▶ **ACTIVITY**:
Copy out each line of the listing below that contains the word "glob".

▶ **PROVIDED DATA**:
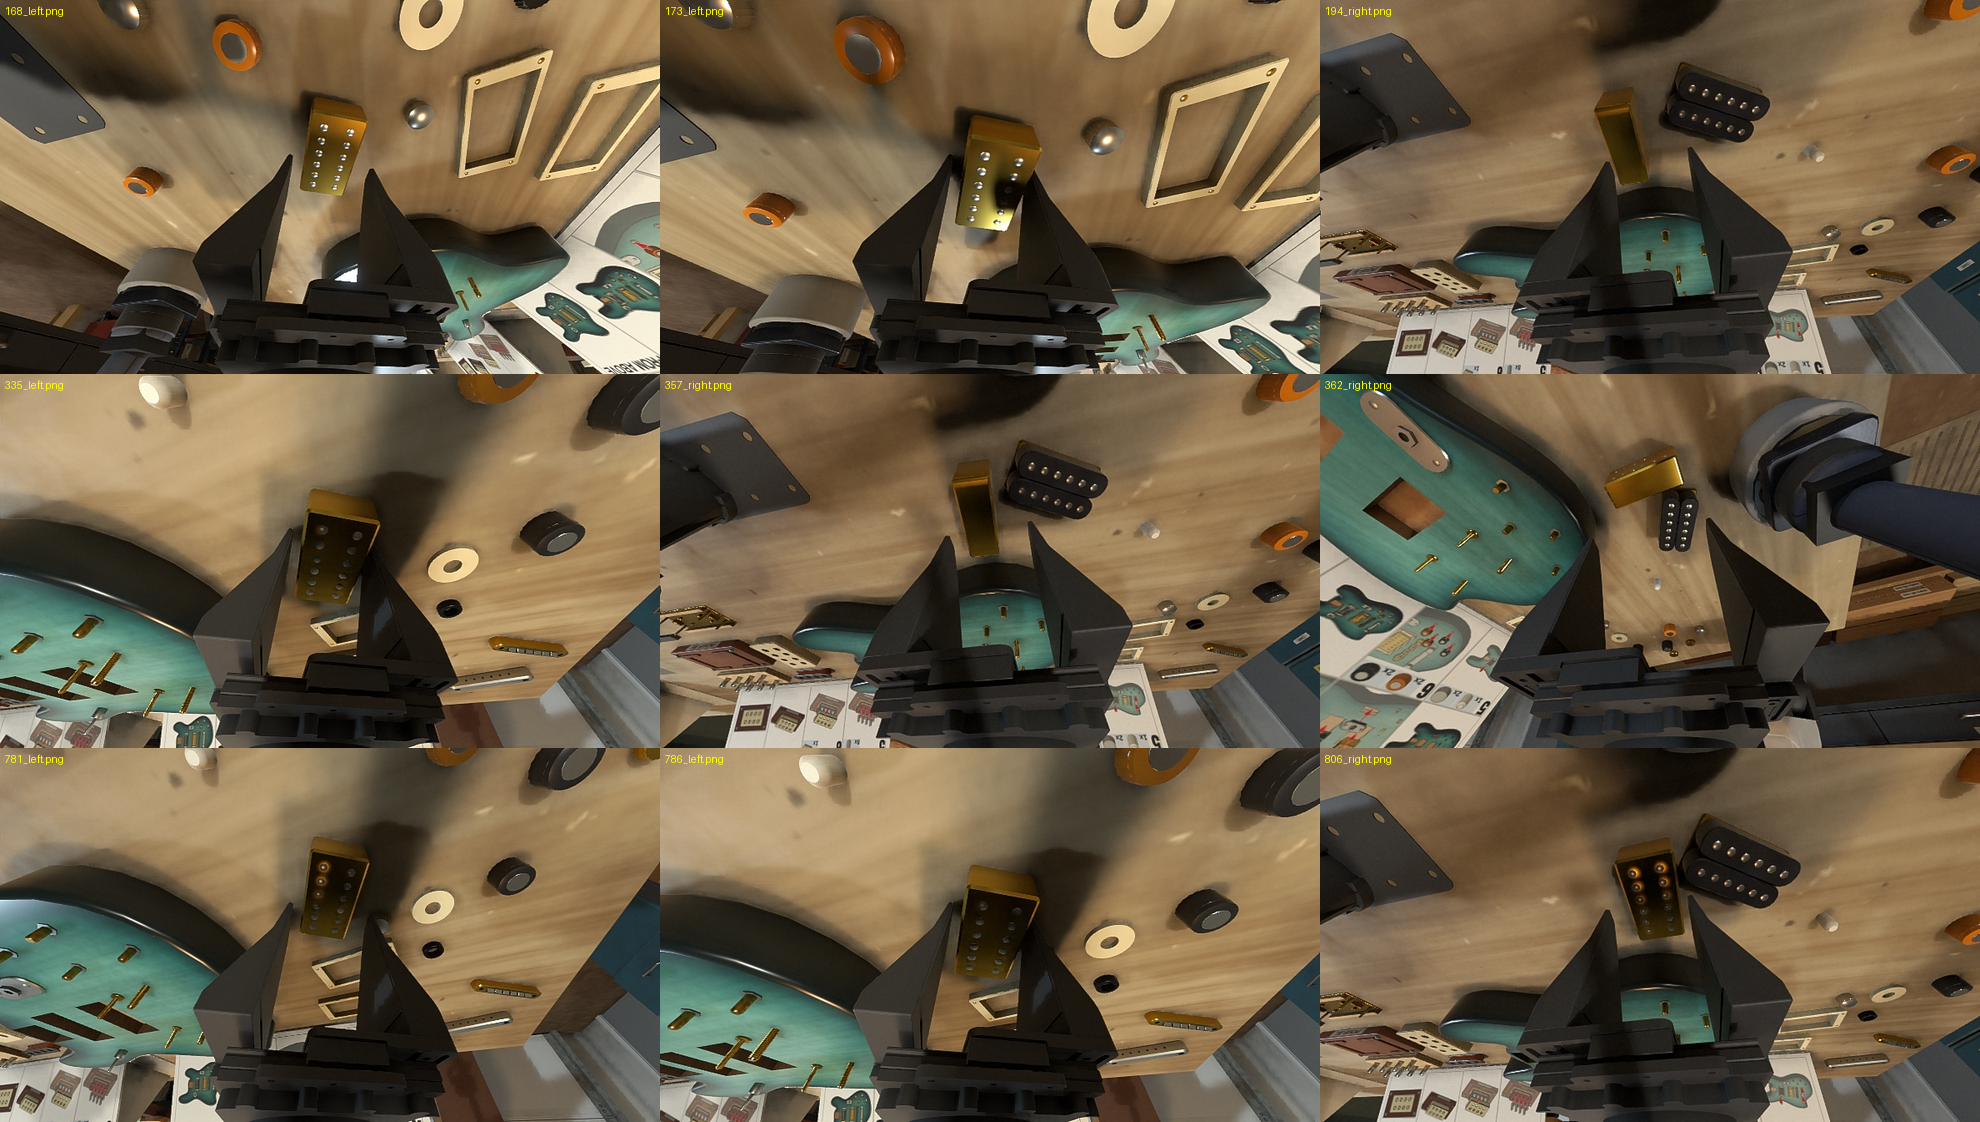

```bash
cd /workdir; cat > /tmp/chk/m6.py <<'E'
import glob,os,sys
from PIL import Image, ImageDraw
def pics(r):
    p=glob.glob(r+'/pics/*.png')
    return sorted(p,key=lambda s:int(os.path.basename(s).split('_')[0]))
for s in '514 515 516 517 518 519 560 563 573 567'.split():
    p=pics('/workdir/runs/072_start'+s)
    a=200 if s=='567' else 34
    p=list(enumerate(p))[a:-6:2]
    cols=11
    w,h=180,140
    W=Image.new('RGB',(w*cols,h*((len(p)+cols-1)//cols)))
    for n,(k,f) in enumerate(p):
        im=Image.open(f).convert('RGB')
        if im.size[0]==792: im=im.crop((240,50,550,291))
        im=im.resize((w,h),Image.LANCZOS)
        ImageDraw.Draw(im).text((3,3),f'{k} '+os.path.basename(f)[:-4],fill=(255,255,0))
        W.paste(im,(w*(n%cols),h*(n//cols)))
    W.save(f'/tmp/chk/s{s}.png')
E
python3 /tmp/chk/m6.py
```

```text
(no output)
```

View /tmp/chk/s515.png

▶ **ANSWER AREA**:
import glob,os,sys
    p=glob.glob(r+'/pics/*.png')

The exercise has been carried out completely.